Now I discover he was a grandfather...

It is with great personal sadness that we, the Collins Family, must inform the loyal followers of Linen on the Hedgerow, that our beautiful father, husband and grandfather, Richard Collins, has died peacefully at home this morning surrounded by those who loved him most.  He was blessed to receive the Last Rites and Holy Mass was celebrated in the Extraordinary Form at his bedside.  Please pray for the repose of his soul.

Eternal rest grant unto him O Lord and let perpetual light shine upon him.  May he rest in peace. Amen.

Pray for Richard and his family.

Requiem aeternam dona ei, Domine, et lux perpetua luceat ei!

The Listing Game

Blogged by James Preece 4 Months ago...

Sorry to plug the same blog twice in a row, but it's been a while since I saw anybody put together a good (or do I mean bad) list of problems with the Bishops of Eng;and and Wales...
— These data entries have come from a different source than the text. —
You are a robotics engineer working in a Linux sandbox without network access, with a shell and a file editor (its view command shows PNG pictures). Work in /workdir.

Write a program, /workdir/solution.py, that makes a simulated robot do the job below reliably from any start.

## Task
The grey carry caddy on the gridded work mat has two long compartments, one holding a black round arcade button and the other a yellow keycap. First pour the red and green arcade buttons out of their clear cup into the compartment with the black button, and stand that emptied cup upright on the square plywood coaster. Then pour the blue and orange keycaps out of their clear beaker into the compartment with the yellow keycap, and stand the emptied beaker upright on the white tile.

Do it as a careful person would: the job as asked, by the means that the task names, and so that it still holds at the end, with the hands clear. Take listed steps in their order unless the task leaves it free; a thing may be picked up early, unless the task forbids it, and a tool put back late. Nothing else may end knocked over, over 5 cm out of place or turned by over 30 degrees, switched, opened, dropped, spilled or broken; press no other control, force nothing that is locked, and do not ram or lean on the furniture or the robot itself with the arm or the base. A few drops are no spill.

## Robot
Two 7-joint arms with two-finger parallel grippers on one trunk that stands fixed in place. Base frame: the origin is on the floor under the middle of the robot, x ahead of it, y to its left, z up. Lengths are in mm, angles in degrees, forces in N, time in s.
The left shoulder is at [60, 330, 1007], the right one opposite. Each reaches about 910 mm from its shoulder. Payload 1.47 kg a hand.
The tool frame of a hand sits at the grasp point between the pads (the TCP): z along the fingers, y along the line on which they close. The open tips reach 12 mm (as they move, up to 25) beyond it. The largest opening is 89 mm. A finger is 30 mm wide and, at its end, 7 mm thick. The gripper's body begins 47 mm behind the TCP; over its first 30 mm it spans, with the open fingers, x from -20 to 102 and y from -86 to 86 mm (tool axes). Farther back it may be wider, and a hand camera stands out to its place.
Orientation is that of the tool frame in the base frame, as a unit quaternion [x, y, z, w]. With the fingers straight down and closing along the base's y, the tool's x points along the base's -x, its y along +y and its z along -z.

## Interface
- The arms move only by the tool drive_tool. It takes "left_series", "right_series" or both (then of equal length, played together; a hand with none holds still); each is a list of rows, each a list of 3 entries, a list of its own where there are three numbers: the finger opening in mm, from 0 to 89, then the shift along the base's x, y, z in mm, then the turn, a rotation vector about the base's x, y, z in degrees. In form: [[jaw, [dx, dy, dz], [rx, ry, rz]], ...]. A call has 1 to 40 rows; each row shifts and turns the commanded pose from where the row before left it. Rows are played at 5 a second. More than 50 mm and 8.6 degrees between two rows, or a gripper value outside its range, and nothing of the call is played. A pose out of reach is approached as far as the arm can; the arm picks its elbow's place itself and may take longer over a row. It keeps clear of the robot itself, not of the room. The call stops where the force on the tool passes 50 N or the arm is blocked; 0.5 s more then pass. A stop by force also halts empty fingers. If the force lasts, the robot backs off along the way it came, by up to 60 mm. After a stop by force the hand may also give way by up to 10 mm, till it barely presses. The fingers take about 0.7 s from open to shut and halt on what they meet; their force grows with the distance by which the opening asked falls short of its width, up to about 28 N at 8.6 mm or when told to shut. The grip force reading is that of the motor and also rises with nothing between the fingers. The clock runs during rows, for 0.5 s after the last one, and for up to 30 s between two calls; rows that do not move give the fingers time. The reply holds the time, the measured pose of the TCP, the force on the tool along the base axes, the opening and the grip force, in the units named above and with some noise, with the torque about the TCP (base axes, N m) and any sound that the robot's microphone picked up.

  • The failure to preach about Humanae Vitae, anywhere, ever, by almost anyone;
  • The continued promotion of The Tablet, as though it were a Catholic journal, despite its dissent from Humanae Vitae;
  • The Filochowski/Pendergast scandal, when +Crowley was prepared to celebrate a Mass in honour of the 25 year anniversary of a homosexual relationship - a Mass eventually celebrated by the then-Rector of Ushaw Seminary, and attended by the bishop;
  • The failure of the Conference to back up +Egan’s important statement that politicians who voted against Catholic teaching should repent before presenting themselves for Holy Communion; 
  • The way in which  ++Nichols supports the 'Queering The Church'-led LGBT Masses; and the fact that his only clear statement on the subject was to tell those who questioned this policy to 'hold their tongues;'
  • ++Nichols' saying that talking about sin was a misguided attempt to motivate people;
  • The failure of  CES to hold anything approaching a Catholic line, and the appointment to it of a man who as an MP had voted consistently in ways that are diametrically opposed to Catholic teaching on, for example, abortion, contraception, 'gay' relationships etc.;
  • The Conference’s stance in favour of Civil Partnerships, which, it seems to me, paved the way for the disaster of Same Sex ‘Marriage;’
  • Catholic Marriage Care offering relationship support to homosexual couples;
  • The failure to correct the public statements of people like Professor Beattie, when she opines that Catholics may, in good conscience, ignore the teaching of the Church on matters of sexual morality;
  • The episcopal silence as Cafod has drifted away from Catholic principles (eg redefining abstinence in ways that are far from Catholic, and promoting condoms);
  • Personal conversations I have had with various bishops; for example one bishop (now retired, when I lived in another diocese) who told me that the Catholic Schools couldn’t teach the Faith, because many parents didn’t follow it, and their children might think they were doing something wrong.
  • The hostility shown toward +O'Donoghue for his 'Fit for Mission' project: praised by the Vatican, he was disappointed by the response of his brother bishops;
  • The welcome extended to the dissenting group ACTA and the contrasting hostility displayed to those who seek to defend the traditional Faith;
  • The promotion of educational programmes that are at best deficient and at worst heretical for use in our schools;
  • The silence around the whole +Conry affair;
  • The silence when +Conry was denigrating Confession (and his many other misrepresentations of the Catholic Faith);
  • The fact that +Conry's deliberate failure to teach on sexual morality was not noticed - because he was not the only bishop to be refraining from such teaching;
  • The '+Conry shrug' (exemplified in the link in my last post, but also practiced by ++Nichols when asked whether the Church would eventually bless homosexual unions);
  • The equivocation we hear from so many bishops whenever we might expect a clear explanation of any difficult aspect of the Faith.

[link]

CC Father doesn't mention the Birmingham Three, the destruction of Maryvale, the Cardinal Vaughan school, Birmingham Diocese sex education program etc...

The list just goes on and on.

Which leads to the question CC Father himself asks: what are the faithful to do when they no longer trust many of their bishops?